1

Michael

To the uninformed passer-by, the small, barrel-roofed building next to the visitor centre might look more like a public toilet than a prison. It was about the right size, and its door was painted the same shade of park-bench green as the conveniences opposite the church. A closer look, however, would reveal a heavy, iron padlock swinging from the door, and bars at the windows, which were small and set too high to see out of.

Inside, there were two cells, both around six feet square and containing a slatted bed frame topped with a thin, plastic mattress. The walls were whitewashed, the floors concrete. A narrow corridor ran the width of the building, and from here the prison guard, one of the many roles performed by Sark’s volunteer police constable, could check in on detainees through the grille in each cell door. Locals called it the ‘drunk tank’ because it was mostly used to accommodate tourists who’d had a few too many and missed the last boat home. Only once, in all his years on the police force, had Michael had to come over and officially arrest someone held here—a man whose drunken night out had ended with him smashing a bottle over somebody’s head.
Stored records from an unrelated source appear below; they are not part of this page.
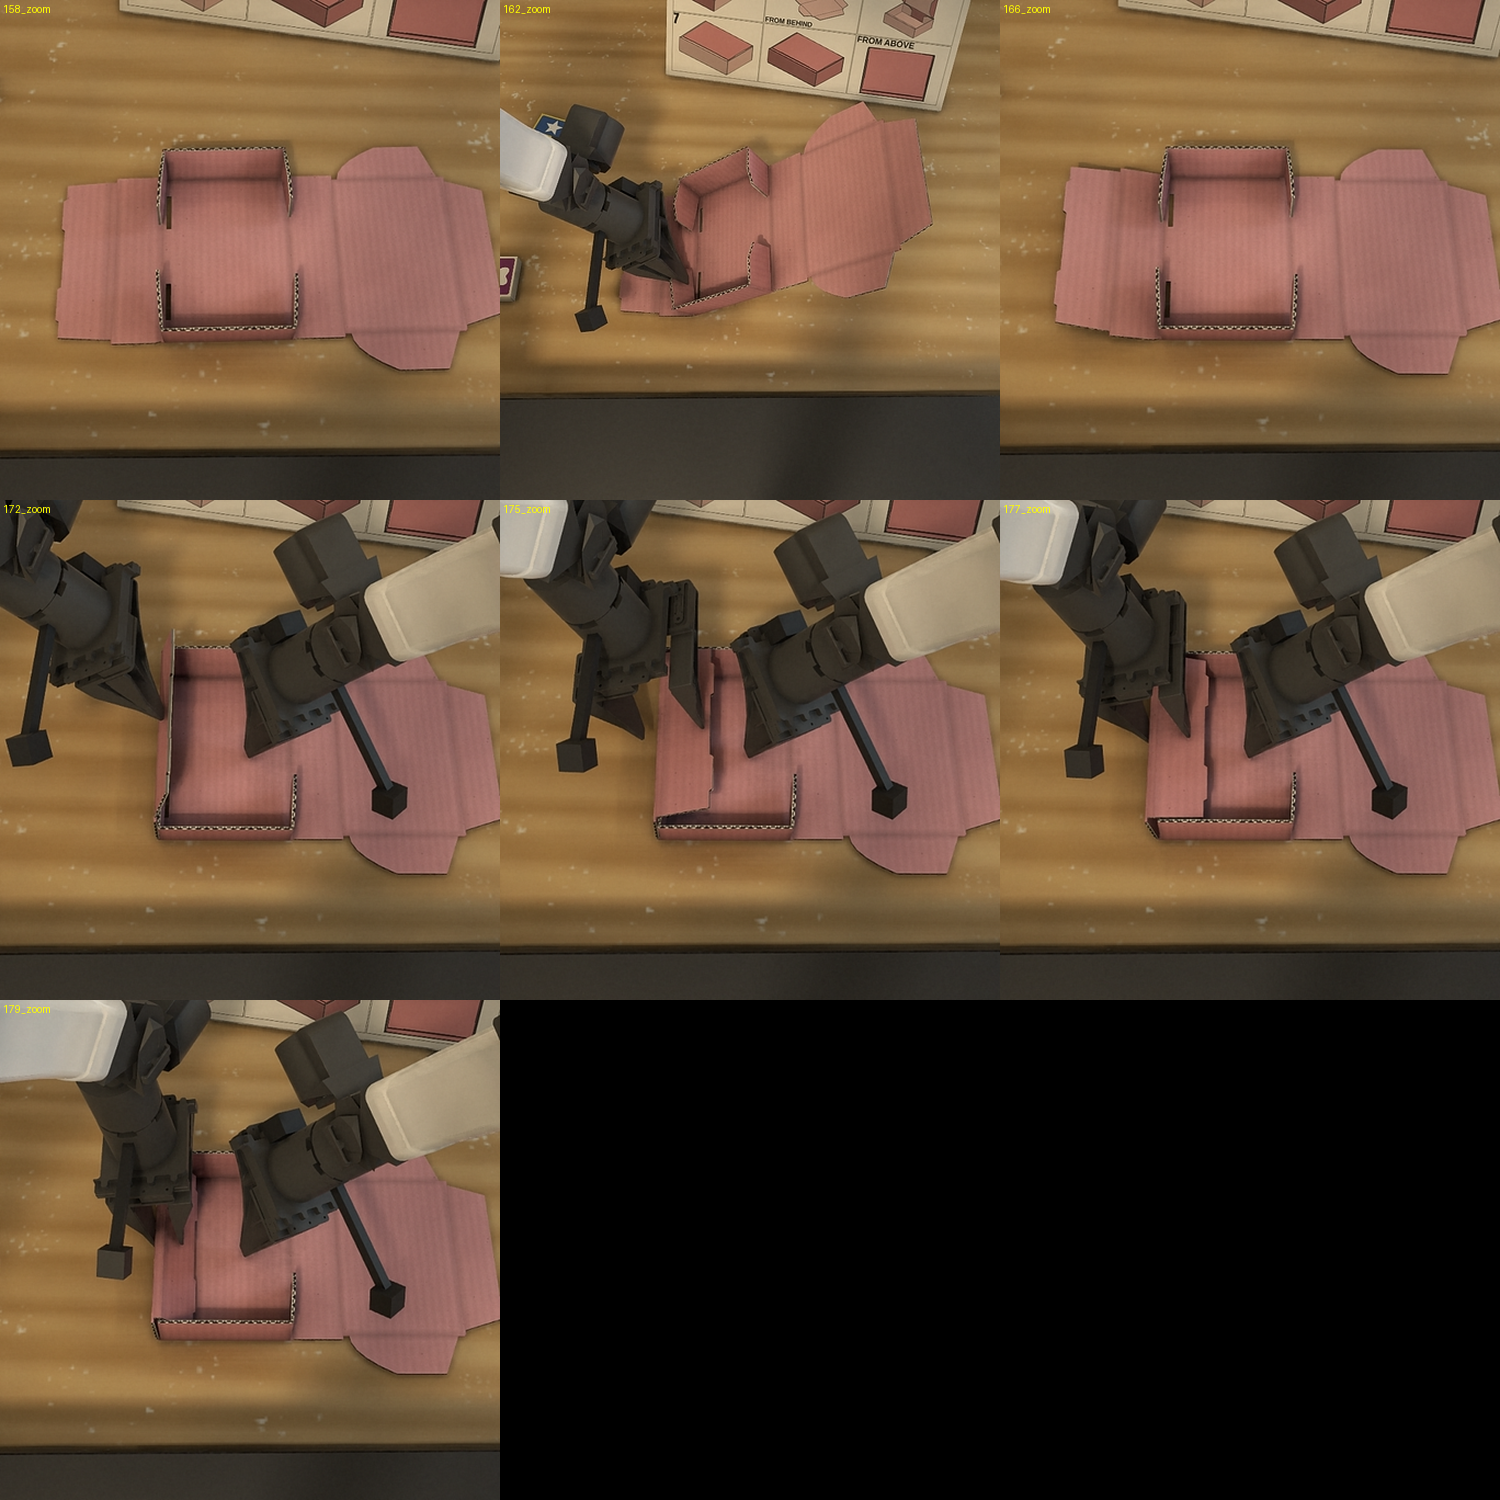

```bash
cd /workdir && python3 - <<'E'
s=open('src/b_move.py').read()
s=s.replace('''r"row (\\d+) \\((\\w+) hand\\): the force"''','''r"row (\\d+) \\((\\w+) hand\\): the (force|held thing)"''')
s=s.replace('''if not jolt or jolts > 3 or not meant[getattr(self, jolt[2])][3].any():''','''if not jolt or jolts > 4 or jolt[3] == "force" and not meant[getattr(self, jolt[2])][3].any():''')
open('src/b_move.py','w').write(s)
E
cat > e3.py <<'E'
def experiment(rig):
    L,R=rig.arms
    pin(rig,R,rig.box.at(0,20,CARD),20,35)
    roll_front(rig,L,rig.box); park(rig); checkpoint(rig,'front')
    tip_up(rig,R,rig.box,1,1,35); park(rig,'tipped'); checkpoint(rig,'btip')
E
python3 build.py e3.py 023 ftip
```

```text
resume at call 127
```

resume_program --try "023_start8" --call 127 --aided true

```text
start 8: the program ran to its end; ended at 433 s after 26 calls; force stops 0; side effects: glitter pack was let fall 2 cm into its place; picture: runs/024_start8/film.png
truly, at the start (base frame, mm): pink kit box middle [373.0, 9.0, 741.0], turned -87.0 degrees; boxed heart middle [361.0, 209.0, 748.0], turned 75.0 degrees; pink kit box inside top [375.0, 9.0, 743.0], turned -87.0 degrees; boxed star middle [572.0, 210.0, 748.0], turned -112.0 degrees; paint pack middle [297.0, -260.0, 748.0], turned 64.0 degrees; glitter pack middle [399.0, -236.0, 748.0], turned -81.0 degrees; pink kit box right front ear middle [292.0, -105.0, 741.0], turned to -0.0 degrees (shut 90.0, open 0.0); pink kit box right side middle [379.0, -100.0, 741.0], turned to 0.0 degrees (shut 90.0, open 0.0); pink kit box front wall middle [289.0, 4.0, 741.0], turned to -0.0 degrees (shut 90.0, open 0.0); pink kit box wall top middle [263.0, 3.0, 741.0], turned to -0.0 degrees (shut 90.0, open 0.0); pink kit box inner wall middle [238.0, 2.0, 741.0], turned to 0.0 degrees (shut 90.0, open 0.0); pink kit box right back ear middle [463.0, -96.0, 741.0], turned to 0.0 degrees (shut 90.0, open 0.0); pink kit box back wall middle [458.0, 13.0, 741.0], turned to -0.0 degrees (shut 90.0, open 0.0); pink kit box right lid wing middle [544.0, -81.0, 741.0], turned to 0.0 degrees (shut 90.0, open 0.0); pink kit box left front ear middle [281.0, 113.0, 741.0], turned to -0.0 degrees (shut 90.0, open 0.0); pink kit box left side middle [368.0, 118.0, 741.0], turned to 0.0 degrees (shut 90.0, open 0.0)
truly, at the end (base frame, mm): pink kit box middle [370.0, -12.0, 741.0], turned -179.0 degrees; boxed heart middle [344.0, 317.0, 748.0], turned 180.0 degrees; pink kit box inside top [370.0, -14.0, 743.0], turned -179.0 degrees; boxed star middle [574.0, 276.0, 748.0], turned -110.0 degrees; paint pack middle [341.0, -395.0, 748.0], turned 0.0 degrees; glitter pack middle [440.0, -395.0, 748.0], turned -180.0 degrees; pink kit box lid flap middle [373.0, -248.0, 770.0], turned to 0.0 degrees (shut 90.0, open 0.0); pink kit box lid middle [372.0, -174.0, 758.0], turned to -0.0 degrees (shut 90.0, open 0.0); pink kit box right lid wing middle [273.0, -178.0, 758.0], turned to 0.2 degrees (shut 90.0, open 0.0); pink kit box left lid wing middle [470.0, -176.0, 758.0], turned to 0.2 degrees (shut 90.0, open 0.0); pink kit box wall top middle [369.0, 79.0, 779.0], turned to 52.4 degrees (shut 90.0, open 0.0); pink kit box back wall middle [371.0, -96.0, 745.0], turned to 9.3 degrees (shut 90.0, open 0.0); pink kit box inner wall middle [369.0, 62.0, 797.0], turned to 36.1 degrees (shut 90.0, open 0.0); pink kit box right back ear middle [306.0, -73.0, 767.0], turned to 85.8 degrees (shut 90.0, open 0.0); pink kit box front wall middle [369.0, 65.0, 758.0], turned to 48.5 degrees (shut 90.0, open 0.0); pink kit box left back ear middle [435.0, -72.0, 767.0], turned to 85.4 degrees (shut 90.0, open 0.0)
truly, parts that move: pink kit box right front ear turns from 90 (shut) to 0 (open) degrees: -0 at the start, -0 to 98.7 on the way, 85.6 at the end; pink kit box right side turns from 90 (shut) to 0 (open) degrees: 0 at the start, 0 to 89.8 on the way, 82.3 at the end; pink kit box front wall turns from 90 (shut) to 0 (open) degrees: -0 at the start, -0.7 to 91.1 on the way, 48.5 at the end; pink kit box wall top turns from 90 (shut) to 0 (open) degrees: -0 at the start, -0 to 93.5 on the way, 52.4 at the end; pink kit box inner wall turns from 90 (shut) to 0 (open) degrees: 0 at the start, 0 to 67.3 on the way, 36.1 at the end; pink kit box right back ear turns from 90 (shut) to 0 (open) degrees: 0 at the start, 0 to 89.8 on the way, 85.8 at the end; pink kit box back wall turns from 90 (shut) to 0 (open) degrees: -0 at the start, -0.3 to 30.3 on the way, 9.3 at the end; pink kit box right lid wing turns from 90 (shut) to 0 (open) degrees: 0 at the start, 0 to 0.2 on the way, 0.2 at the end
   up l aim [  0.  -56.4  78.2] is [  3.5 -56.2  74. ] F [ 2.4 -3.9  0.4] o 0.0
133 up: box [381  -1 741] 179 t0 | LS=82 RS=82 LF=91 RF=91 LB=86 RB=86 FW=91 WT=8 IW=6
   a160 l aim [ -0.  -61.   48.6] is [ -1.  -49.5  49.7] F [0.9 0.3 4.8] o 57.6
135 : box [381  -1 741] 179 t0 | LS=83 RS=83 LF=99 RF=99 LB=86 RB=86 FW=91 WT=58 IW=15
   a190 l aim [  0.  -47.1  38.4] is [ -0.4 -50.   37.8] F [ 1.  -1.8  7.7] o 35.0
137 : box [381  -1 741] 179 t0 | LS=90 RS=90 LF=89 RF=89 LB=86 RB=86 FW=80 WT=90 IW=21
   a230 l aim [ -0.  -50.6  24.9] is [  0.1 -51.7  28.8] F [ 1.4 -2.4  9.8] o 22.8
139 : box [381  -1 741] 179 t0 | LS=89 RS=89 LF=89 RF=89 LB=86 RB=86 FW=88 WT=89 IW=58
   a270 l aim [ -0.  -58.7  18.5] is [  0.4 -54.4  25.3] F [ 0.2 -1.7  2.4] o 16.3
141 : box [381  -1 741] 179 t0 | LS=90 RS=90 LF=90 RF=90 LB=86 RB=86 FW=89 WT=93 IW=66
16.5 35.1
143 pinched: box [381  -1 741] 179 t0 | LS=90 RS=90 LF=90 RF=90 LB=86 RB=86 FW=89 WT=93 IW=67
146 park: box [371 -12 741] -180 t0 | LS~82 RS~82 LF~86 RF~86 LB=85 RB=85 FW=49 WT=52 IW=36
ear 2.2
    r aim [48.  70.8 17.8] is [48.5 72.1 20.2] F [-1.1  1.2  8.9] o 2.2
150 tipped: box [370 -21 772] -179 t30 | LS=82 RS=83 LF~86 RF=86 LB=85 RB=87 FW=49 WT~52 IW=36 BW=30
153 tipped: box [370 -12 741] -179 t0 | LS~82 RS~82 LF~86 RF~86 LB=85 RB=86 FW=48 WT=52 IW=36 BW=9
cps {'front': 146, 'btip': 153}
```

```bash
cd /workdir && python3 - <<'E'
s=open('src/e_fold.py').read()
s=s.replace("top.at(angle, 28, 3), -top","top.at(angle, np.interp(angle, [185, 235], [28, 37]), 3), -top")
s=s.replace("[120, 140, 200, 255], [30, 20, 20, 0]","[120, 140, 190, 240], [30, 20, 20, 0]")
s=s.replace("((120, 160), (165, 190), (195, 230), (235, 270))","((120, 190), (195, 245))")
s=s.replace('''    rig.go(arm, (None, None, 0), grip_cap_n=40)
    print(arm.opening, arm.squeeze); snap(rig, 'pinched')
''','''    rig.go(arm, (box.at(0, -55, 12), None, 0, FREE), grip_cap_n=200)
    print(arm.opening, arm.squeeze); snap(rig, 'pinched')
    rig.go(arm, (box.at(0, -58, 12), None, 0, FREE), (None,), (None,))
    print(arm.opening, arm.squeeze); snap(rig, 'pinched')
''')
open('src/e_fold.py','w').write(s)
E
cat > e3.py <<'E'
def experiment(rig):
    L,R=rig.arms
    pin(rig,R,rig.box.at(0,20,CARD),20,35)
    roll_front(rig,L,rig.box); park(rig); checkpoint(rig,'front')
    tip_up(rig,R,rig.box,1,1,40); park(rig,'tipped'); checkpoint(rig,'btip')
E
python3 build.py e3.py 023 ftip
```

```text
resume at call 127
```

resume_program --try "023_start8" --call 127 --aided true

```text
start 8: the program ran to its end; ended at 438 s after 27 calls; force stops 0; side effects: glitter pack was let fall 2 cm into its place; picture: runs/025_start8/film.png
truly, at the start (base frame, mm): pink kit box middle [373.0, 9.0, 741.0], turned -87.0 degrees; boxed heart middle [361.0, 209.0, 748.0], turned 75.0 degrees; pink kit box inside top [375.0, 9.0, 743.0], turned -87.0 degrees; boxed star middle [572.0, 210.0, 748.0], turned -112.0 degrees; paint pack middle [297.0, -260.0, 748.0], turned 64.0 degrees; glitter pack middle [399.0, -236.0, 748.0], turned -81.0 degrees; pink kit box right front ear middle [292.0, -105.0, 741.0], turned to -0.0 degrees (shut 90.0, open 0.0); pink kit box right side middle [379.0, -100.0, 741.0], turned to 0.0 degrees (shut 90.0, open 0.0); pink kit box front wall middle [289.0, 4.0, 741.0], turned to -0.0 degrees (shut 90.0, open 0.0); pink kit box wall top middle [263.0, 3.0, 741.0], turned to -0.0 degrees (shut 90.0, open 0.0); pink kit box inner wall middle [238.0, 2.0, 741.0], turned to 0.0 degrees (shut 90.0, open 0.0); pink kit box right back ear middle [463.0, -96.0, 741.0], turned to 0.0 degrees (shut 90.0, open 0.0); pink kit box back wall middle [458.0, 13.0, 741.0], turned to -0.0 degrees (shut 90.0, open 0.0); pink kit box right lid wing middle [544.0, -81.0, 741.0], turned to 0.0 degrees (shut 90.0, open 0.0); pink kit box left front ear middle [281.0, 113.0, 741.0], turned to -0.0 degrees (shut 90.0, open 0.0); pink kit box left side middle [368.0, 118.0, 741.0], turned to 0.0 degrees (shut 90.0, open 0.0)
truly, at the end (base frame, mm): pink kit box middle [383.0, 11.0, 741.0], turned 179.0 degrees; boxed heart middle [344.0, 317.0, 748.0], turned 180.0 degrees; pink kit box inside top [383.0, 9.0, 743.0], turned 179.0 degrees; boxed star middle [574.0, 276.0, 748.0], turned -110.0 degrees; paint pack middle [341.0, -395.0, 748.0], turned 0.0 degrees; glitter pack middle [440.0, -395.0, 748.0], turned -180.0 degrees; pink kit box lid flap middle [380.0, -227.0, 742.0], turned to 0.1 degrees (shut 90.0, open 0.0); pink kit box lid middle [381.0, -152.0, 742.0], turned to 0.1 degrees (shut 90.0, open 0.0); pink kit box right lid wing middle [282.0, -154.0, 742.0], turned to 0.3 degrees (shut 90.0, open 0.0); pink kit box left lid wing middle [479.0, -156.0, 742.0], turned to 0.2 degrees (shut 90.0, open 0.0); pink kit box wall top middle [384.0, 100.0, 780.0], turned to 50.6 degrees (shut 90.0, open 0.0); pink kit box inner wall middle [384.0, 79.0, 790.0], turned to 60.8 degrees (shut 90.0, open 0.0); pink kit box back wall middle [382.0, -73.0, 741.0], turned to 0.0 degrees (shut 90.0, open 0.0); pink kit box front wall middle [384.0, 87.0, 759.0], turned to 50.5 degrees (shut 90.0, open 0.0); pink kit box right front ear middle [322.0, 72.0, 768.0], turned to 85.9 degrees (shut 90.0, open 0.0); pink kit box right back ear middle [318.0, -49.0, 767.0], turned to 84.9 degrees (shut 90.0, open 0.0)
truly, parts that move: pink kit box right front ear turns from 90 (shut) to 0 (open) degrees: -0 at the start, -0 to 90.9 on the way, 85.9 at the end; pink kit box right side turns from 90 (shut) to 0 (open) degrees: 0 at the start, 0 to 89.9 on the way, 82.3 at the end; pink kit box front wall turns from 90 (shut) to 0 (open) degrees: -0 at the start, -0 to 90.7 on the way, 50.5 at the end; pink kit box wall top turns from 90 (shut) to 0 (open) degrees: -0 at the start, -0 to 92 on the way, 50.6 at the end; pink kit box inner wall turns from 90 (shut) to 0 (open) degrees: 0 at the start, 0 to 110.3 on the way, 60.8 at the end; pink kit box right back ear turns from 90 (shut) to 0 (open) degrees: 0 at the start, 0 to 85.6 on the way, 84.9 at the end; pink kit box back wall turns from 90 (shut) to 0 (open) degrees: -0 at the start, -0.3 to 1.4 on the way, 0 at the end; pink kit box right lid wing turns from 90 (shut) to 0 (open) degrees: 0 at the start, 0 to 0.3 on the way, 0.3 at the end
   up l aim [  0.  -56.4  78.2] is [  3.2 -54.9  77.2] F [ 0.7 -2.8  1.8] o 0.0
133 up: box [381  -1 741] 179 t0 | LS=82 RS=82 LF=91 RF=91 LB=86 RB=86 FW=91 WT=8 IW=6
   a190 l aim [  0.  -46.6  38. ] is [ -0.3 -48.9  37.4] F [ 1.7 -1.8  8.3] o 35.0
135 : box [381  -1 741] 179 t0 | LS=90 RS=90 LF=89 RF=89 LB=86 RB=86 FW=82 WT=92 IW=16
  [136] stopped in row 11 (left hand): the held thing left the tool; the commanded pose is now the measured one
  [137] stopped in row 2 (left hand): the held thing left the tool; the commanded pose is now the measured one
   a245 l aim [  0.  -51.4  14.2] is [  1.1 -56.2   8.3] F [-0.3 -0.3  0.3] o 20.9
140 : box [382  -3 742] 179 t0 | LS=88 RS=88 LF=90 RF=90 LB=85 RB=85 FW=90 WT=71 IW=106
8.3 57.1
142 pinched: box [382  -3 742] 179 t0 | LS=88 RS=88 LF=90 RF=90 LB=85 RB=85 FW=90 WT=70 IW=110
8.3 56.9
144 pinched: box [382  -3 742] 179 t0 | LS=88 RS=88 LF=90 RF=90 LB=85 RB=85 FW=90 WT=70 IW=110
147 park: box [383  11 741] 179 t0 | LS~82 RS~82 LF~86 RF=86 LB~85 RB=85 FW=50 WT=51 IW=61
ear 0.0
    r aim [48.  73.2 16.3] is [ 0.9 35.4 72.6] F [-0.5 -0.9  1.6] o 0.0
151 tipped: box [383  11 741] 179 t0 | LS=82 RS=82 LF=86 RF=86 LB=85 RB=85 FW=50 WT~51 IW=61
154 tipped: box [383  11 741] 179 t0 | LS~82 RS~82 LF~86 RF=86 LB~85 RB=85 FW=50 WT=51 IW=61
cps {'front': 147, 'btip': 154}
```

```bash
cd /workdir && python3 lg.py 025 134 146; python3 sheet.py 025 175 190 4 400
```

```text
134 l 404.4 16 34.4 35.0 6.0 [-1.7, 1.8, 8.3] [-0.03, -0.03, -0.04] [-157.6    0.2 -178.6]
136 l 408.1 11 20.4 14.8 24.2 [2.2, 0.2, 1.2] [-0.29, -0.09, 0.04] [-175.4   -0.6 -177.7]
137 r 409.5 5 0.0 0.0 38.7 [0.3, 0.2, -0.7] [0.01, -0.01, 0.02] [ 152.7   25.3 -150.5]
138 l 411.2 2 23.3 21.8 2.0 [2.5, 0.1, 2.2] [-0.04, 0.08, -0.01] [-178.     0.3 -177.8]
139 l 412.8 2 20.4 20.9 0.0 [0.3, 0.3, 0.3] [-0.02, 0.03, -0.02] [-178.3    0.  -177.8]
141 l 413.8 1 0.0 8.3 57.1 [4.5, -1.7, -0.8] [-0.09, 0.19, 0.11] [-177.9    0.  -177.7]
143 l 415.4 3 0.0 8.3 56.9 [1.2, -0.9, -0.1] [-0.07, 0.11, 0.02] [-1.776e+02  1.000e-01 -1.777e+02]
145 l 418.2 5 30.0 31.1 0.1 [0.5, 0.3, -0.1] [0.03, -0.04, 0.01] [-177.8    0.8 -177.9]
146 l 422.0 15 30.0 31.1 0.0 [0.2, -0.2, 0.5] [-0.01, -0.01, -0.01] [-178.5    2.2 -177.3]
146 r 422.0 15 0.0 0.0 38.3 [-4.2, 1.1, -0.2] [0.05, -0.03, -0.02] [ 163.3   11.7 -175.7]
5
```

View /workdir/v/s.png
All in all, then, Sark Prison was more frequently deployed as the butt of an islander’s jokes than as a place of incarceration. Only, now, as Michael lay shivering on the floor, bound and gagged, the wrong side of the locked cell door, it didn’t seem very funny.

It felt as if the blood flowing through his brain were on fire. If he moved his head even an inch, the pain became overwhelming, flashes of light punctured his vision, and a deafening ringing he knew only he could hear filled his ears.

Then there was his side. He was still losing blood. Several times in the last hour, or two, or three, however long he’d been in here, he had passed into a horrifying semi-conscious state in which he had lost his grip on reality, imagined himself on a boat, the floor swaying beneath him, or caught up in an explosion, about to be ricocheted clean off the earth and thrown into the sea. He had forced his eyes to open and his brain to focus. The shifting floor was a product of his dizziness, the noise his exhausted brain’s exaggeration of the thunder outside. But that in itself was enough to cause more panic.

Because the storm had arrived, and Jenny was on a boat, fleeing, from him, from his betrayal, from this godforsaken island. He hoped and prayed that she’d got home hours ago. Before the weather turned. Before the clouds that had been gathering for days, suffocating them all with this stale, unrelenting heat, finally split, unleashing their torrent of rain and thunder and lightning, whipping the waves into an unnavigable nightmare and drowning his stifled screams in their fury.